Health Savings Accounts (HSAs) feature useful tax advantages that make them a popular savings vehicle. In addition to allowing for tax-deductible contributions, tax-free growth, and tax-free withdrawals for qualified medical expenses (the so-called ‘triple tax benefit’), HSA funds can be invested and allowed to grow for the long term – which has led many people to treat their HSA as a de facto retirement account by saving and investing the funds to be used for healthcare costs in retirement.
One possible outcome of ‘superfunding’ an HSA, however, is that the account owner may not actually use up all of their HSA funds over their lifetime, which can have significant tax consequences. Namely, if the HSA’s beneficiary is anyone other than the owner’s spouse, the account loses its HSA status and the entire account value becomes taxable income to the beneficiary in the year of the original owner’s death.
For advisors who recommend HSA-maximizing strategies, then, it’s important to consider the risks of the account owner being unable to use up their funds and to plan for potential ways to quickly draw down the account in the event the HSA owner will not outlive their HSA funds.
One such strategy is to advise clients to keep track of any qualified medical expenses they incur after establishing the HSA – even those that are paid for from funds outside the HSA. Because if the owner ever needs to quickly withdraw funds from the HSA, they will be able to do so tax-free to the extent that they have any previously unreimbursed medical expenses from any point after the HSA was established – which could allow the HSA owner to make a tax-free ‘deathbed drawdown’ of a large amount (or even all) of their account, which would otherwise become taxable income if inherited by the account beneficiary.
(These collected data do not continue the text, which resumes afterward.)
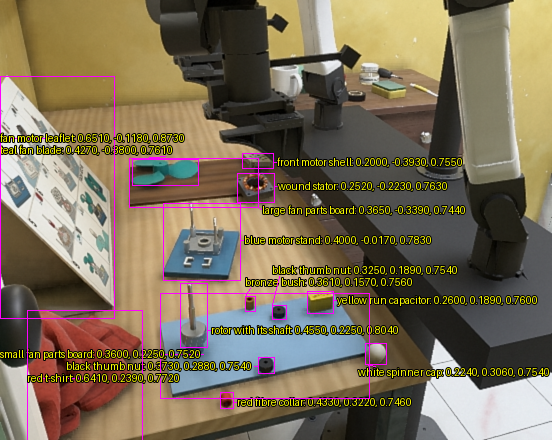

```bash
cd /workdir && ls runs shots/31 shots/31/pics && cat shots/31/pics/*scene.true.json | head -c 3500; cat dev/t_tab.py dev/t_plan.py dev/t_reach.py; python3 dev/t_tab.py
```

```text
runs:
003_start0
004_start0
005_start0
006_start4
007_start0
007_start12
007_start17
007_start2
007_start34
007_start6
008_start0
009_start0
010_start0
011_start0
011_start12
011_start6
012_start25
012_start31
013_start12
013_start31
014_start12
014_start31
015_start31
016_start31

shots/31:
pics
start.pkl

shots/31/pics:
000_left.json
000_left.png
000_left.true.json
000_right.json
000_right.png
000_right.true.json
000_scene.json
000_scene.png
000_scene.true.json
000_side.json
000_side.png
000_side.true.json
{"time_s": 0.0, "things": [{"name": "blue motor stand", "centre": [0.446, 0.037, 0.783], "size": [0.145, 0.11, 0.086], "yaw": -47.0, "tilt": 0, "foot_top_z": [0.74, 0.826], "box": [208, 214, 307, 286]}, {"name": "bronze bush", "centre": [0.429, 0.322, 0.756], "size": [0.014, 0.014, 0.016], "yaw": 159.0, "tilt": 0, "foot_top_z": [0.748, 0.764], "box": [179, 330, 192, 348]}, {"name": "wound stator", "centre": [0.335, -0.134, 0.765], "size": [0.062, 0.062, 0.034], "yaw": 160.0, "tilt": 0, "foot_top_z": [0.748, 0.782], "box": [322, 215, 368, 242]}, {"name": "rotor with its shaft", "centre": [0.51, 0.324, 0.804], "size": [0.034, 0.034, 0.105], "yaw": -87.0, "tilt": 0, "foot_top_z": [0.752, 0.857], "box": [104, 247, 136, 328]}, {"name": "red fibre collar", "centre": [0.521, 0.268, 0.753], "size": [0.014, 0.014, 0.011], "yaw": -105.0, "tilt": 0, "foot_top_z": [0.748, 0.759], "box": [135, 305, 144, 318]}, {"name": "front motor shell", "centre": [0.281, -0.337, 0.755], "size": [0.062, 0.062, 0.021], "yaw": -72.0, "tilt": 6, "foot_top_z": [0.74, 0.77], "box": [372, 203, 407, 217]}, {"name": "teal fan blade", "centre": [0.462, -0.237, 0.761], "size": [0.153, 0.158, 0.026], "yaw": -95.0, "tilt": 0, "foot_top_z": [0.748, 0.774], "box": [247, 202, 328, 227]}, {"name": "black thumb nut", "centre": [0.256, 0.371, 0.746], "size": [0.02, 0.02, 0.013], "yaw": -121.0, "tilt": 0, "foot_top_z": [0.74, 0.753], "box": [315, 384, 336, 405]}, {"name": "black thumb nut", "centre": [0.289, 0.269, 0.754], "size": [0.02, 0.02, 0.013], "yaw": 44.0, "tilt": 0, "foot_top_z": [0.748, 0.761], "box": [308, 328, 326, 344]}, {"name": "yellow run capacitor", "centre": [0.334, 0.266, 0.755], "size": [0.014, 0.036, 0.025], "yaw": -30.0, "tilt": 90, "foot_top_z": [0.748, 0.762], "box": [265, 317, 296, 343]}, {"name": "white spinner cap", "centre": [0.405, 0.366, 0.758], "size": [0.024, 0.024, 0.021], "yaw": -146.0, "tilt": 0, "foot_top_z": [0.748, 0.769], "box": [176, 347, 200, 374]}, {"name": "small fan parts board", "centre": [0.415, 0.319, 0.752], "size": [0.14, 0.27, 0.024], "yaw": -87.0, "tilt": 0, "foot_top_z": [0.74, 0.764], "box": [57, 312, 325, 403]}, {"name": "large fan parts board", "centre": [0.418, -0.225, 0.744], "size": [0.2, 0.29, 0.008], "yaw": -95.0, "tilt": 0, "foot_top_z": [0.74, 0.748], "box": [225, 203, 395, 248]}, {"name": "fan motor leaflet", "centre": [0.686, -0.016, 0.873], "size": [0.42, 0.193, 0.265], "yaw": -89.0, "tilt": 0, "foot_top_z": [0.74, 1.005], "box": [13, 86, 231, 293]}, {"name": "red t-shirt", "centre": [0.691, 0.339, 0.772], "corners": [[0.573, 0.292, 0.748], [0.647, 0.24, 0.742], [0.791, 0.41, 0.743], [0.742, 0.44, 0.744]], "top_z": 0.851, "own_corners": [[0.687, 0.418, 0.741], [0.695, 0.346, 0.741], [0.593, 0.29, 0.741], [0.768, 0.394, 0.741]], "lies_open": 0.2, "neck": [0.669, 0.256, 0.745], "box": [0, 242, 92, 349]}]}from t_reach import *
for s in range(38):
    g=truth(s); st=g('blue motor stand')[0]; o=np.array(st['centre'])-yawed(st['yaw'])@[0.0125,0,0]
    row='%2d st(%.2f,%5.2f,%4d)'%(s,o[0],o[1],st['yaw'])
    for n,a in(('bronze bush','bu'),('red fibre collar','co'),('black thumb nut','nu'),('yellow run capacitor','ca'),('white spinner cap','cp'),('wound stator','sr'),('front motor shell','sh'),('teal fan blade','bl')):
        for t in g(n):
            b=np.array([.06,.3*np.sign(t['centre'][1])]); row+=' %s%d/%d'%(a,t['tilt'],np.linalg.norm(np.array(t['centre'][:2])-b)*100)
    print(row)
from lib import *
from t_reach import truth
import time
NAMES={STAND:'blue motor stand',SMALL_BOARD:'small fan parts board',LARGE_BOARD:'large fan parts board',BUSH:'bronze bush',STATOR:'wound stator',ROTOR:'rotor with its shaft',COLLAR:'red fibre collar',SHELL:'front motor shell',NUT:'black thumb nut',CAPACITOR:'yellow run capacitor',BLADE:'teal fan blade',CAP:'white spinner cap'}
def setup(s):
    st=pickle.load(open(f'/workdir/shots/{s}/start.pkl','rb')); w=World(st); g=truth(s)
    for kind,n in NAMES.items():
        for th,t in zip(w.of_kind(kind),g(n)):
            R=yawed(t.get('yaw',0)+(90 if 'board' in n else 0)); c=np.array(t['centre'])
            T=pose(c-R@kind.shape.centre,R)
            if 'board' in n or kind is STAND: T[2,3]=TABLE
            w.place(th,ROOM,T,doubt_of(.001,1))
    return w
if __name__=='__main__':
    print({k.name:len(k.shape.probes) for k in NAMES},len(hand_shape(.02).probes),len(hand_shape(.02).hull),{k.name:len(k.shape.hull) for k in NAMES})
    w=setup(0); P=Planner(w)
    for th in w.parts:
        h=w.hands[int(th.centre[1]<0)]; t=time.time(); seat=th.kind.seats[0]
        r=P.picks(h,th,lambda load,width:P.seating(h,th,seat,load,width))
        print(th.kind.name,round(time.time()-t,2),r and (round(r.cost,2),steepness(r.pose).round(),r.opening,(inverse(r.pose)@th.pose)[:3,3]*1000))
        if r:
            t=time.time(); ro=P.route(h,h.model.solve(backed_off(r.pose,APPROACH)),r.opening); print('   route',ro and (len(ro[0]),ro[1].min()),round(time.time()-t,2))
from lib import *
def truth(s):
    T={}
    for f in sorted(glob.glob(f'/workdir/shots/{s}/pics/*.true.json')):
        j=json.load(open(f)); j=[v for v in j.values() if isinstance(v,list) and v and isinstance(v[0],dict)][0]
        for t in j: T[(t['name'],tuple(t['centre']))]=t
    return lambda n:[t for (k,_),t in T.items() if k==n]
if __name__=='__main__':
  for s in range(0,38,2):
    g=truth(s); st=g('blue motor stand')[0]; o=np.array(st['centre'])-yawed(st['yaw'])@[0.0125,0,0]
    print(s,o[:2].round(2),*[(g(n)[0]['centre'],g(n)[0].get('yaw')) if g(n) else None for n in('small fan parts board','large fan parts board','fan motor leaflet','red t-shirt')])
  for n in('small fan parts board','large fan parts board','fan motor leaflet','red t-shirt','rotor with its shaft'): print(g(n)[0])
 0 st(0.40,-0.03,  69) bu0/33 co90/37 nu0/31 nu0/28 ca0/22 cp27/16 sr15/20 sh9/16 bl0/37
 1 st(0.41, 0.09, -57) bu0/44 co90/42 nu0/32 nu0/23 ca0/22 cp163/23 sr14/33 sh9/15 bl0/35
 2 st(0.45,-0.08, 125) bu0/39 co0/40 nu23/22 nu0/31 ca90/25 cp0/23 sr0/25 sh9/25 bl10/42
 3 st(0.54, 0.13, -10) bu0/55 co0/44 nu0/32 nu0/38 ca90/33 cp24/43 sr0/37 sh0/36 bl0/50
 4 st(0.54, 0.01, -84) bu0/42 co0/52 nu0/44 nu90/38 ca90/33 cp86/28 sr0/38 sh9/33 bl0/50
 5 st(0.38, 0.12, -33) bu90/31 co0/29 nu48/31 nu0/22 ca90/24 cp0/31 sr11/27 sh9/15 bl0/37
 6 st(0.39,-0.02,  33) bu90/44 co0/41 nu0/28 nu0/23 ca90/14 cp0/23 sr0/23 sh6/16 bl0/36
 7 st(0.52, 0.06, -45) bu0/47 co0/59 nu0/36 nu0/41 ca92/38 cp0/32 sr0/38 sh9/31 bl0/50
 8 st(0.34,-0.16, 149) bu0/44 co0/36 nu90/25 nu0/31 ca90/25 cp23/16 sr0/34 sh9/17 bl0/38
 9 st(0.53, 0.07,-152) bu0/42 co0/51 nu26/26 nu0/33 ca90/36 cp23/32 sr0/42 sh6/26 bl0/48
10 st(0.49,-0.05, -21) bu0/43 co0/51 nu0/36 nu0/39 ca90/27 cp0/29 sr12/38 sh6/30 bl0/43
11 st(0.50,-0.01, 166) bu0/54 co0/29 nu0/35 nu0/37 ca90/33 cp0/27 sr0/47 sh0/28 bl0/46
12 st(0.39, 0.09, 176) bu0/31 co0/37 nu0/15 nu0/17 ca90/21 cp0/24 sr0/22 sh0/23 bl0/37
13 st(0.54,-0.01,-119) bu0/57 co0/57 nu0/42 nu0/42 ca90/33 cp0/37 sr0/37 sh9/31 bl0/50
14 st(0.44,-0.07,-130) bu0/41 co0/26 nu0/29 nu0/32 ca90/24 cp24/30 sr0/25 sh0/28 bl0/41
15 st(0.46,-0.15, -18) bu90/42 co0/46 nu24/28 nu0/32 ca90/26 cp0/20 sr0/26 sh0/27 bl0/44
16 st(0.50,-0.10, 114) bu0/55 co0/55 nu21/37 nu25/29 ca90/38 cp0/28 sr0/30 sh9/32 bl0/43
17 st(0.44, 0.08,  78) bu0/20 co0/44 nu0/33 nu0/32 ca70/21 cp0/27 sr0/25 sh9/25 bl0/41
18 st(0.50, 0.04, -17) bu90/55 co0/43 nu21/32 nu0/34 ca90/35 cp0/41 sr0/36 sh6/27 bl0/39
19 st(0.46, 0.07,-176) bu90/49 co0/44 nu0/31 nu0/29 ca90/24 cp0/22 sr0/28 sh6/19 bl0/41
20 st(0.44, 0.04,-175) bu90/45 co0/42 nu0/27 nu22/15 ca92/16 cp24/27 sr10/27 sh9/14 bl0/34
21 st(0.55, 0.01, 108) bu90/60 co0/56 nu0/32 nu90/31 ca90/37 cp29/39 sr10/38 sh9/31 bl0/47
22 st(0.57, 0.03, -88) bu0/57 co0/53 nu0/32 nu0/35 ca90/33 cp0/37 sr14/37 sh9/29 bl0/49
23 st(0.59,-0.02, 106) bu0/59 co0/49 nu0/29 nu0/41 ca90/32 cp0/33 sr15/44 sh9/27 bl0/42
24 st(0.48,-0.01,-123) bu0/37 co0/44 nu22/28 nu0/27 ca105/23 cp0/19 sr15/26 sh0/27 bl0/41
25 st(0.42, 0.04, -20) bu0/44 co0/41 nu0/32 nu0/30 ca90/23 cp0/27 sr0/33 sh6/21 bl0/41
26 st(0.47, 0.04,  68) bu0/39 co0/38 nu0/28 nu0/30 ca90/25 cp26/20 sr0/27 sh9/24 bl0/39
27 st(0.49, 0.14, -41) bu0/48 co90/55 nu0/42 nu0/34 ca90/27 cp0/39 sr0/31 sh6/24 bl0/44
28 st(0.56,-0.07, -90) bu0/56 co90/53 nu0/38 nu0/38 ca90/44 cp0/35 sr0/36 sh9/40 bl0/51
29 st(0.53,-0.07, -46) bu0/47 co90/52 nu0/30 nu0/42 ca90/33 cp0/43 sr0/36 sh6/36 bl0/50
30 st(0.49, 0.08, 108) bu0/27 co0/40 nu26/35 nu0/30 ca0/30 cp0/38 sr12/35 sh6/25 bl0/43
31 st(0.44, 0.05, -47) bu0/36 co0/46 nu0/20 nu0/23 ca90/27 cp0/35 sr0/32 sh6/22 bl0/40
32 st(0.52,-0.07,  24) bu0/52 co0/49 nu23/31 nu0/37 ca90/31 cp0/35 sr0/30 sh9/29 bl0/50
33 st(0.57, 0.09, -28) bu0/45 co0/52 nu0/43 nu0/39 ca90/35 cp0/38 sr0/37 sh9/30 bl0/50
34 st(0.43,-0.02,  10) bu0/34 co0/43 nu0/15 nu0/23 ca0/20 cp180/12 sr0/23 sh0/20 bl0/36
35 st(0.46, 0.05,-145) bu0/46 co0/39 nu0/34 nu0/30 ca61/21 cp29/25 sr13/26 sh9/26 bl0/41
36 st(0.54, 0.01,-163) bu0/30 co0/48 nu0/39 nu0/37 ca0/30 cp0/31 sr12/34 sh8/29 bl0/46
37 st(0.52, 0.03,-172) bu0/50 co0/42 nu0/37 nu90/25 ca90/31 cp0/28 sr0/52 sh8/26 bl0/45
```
It’s also important for other parties involved in the owner’s estate plan to be aware of their roles, and to ensure that any funds withdrawn from the HSA are still distributed according to the HSA owner’s wishes.
The key point is that the more that advisors (and their clients) can plan in advance for the contingency of needing to quickly withdraw HSA funds, the more likely they will actually be able to do so. Because although it (hopefully) isn’t likely that any one person will need to do a deathbed HSA drawdown, as more people establish HSAs and accumulate large balances, the odds are that the need to quickly withdraw those funds will become increasingly common – making it all the more valuable for advisors (particularly those recommending HSA maximization strategies) to have tools for doing so while still maximizing the tax advantage of the HSA!